Presente alla conferenza anche il segretario dell’Anpi di Pietralunga, Furio Benigni: “Come associazione dei partigiani ci sentiamo offesi e umiliati da chi vorrebbe equiparare chi ha liberato l’Italia sia dal nazifascismo che dai padroni, portando il Paese nell’era moderna, con chi ha fatto una scelta diversa come la Repubblica Sociale e quindi la continuazione ideologica del fascismo. Il sangue dei martiri umbri e italiani non chiede vendetta, ma deve essere rispettato e ricordato. Ai fascisti si danno delle sedi istituzionali, mentre all’Anpi non si riesce neanche trovare le risorse per andare a ricordare cosa è accaduto in Italia nelle scuole”.
I Giovani Comunisti, capitanati da Andrea Ferroni, hanno annunciato una manifestazione aperta a tutti i cittadini democratici per “ricordare i valori e l’importanza dell’antifascismo oggi”.

La manifestazione si svolgerà in via Campo di Marte a Perugia alle ore 17; sarà presente Bianca Bracci Torsi, coordinatrice nazionale Anpi.

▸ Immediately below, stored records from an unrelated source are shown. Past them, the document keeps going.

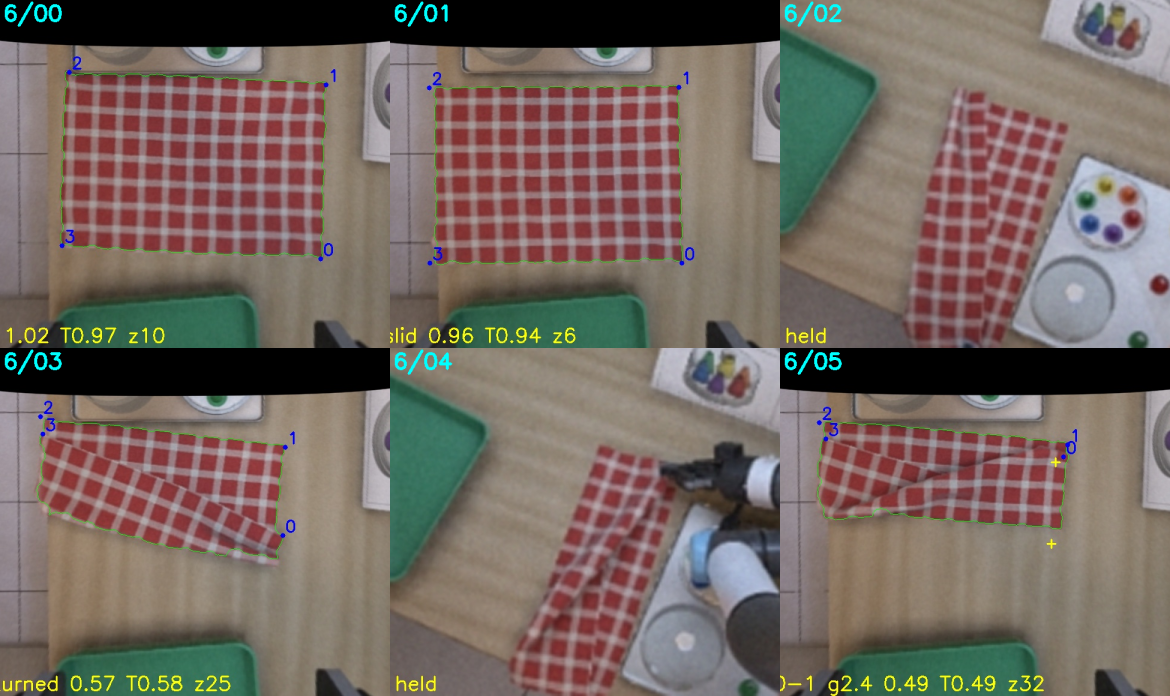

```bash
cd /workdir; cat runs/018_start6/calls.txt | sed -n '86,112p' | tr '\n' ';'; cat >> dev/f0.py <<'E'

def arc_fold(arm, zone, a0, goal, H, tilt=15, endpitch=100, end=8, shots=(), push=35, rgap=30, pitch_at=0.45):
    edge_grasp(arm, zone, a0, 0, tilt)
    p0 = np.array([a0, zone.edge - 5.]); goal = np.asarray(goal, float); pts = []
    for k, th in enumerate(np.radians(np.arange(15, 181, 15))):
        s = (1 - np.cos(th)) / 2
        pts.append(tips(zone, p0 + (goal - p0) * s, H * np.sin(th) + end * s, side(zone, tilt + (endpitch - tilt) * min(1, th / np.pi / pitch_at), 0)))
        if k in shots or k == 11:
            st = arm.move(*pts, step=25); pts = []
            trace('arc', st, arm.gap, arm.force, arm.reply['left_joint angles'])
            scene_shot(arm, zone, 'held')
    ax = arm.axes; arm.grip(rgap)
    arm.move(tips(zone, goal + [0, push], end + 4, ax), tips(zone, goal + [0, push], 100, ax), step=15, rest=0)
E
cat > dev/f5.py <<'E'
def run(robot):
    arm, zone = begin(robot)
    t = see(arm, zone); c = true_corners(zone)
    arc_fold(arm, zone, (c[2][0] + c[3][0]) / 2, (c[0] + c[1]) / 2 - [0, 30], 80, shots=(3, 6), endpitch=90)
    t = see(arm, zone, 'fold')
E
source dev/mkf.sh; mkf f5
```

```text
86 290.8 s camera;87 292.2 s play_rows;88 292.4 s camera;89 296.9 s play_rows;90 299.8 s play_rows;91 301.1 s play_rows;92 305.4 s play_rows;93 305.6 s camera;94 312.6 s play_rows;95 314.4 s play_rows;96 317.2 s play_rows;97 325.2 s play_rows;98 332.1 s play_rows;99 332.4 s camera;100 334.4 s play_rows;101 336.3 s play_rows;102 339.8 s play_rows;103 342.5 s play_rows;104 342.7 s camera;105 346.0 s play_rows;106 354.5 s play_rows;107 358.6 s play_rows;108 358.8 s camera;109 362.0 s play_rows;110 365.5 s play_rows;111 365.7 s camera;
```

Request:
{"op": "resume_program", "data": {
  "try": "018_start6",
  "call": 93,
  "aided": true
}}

“La riconciliazione in Italia c’è già stata – ha concluso Baldelli – fin dalle prime decisioni prese dal Ministro Togliatti. Ora però si deve lottare per ricordare chi ha salvato e liberato l’Italia, e chi invece ha avvallato le stragi in Umbria da parte dei nazisti. Non bisogna dimenticare il sangue di tanti italiani e il sacrificio dei partigiani che ci hanno portato in dote una Costituzione Repubblicana e uno stato sociale tra i più forti del mondo”.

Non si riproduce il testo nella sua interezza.